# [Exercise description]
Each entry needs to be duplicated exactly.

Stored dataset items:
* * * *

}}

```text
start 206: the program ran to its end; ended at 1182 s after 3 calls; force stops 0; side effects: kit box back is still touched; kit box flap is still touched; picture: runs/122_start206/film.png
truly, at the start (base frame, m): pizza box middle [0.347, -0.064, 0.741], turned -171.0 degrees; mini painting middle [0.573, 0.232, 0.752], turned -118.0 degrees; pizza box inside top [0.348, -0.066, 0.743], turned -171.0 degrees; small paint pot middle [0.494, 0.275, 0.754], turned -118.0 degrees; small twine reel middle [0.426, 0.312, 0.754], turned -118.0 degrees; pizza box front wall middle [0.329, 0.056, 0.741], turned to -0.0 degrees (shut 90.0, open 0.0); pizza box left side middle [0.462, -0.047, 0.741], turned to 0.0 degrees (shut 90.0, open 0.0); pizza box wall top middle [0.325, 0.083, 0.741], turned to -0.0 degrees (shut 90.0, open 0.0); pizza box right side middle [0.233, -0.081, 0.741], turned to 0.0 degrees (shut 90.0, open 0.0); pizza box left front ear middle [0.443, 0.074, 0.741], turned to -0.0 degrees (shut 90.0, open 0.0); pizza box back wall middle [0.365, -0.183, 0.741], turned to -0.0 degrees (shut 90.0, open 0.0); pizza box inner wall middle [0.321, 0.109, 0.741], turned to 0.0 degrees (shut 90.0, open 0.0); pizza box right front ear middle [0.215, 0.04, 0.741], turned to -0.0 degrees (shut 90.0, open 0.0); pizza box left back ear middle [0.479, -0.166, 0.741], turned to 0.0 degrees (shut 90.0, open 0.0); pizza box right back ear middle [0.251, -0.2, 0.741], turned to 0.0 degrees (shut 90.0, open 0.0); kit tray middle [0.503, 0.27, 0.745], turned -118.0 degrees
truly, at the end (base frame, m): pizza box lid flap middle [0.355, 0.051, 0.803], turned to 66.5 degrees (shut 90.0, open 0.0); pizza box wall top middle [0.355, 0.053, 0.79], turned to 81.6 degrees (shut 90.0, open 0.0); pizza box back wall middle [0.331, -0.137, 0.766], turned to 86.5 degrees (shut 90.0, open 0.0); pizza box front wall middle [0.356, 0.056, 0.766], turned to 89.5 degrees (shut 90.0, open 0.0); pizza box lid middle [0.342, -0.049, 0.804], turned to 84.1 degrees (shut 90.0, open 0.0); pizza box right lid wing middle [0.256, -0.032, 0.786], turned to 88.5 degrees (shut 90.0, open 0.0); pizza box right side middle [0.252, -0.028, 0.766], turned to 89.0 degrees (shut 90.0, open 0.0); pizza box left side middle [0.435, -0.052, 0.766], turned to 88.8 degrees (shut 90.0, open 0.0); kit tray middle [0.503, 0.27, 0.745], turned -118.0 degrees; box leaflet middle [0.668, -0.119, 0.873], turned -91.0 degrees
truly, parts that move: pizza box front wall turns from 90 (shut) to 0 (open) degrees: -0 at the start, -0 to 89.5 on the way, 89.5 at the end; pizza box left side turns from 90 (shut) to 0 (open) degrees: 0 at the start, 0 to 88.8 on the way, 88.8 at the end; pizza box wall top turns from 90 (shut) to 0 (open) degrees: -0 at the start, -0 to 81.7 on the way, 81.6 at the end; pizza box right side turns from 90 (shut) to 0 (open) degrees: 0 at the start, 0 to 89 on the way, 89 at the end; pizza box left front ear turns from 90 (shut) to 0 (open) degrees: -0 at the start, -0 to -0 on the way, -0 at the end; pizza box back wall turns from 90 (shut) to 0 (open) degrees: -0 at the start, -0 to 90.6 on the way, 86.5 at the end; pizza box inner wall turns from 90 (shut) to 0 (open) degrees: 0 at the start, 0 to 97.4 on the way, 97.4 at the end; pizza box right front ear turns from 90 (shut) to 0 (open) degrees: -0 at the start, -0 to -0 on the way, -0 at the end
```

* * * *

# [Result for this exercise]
}}

```text
start 206: the program ran to its end; ended at 1182 s after 3 calls; force stops 0; side effects: kit box back is still touched; kit box flap is still touched; picture: runs/122_start206/film.png
truly, at the start (base frame, m): pizza box middle [0.347, -0.064, 0.741], turned -171.0 degrees; mini painting middle [0.573, 0.232, 0.752], turned -118.0 degrees; pizza box inside top [0.348, -0.066, 0.743], turned -171.0 degrees; small paint pot middle [0.494, 0.275, 0.754], turned -118.0 degrees; small twine reel middle [0.426, 0.312, 0.754], turned -118.0 degrees; pizza box front wall middle [0.329, 0.056, 0.741], turned to -0.0 degrees (shut 90.0, open 0.0); pizza box left side middle [0.462, -0.047, 0.741], turned to 0.0 degrees (shut 90.0, open 0.0); pizza box wall top middle [0.325, 0.083, 0.741], turned to -0.0 degrees (shut 90.0, open 0.0); pizza box right side middle [0.233, -0.081, 0.741], turned to 0.0 degrees (shut 90.0, open 0.0); pizza box left front ear middle [0.443, 0.074, 0.741], turned to -0.0 degrees (shut 90.0, open 0.0); pizza box back wall middle [0.365, -0.183, 0.741], turned to -0.0 degrees (shut 90.0, open 0.0); pizza box inner wall middle [0.321, 0.109, 0.741], turned to 0.0 degrees (shut 90.0, open 0.0); pizza box right front ear middle [0.215, 0.04, 0.741], turned to -0.0 degrees (shut 90.0, open 0.0); pizza box left back ear middle [0.479, -0.166, 0.741], turned to 0.0 degrees (shut 90.0, open 0.0); pizza box right back ear middle [0.251, -0.2, 0.741], turned to 0.0 degrees (shut 90.0, open 0.0); kit tray middle [0.503, 0.27, 0.745], turned -118.0 degrees
truly, at the end (base frame, m): pizza box lid flap middle [0.355, 0.051, 0.803], turned to 66.5 degrees (shut 90.0, open 0.0); pizza box wall top middle [0.355, 0.053, 0.79], turned to 81.6 degrees (shut 90.0, open 0.0); pizza box back wall middle [0.331, -0.137, 0.766], turned to 86.5 degrees (shut 90.0, open 0.0); pizza box front wall middle [0.356, 0.056, 0.766], turned to 89.5 degrees (shut 90.0, open 0.0); pizza box lid middle [0.342, -0.049, 0.804], turned to 84.1 degrees (shut 90.0, open 0.0); pizza box right lid wing middle [0.256, -0.032, 0.786], turned to 88.5 degrees (shut 90.0, open 0.0); pizza box right side middle [0.252, -0.028, 0.766], turned to 89.0 degrees (shut 90.0, open 0.0); pizza box left side middle [0.435, -0.052, 0.766], turned to 88.8 degrees (shut 90.0, open 0.0); kit tray middle [0.503, 0.27, 0.745], turned -118.0 degrees; box leaflet middle [0.668, -0.119, 0.873], turned -91.0 degrees
truly, parts that move: pizza box front wall turns from 90 (shut) to 0 (open) degrees: -0 at the start, -0 to 89.5 on the way, 89.5 at the end; pizza box left side turns from 90 (shut) to 0 (open) degrees: 0 at the start, 0 to 88.8 on the way, 88.8 at the end; pizza box wall top turns from 90 (shut) to 0 (open) degrees: -0 at the start, -0 to 81.7 on the way, 81.6 at the end; pizza box right side turns from 90 (shut) to 0 (open) degrees: 0 at the start, 0 to 89 on the way, 89 at the end; pizza box left front ear turns from 90 (shut) to 0 (open) degrees: -0 at the start, -0 to -0 on the way, -0 at the end; pizza box back wall turns from 90 (shut) to 0 (open) degrees: -0 at the start, -0 to 90.6 on the way, 86.5 at the end; pizza box inner wall turns from 90 (shut) to 0 (open) degrees: 0 at the start, 0 to 97.4 on the way, 97.4 at the end; pizza box right front ear turns from 90 (shut) to 0 (open) degrees: -0 at the start, -0 to -0 on the way, -0 at the end
```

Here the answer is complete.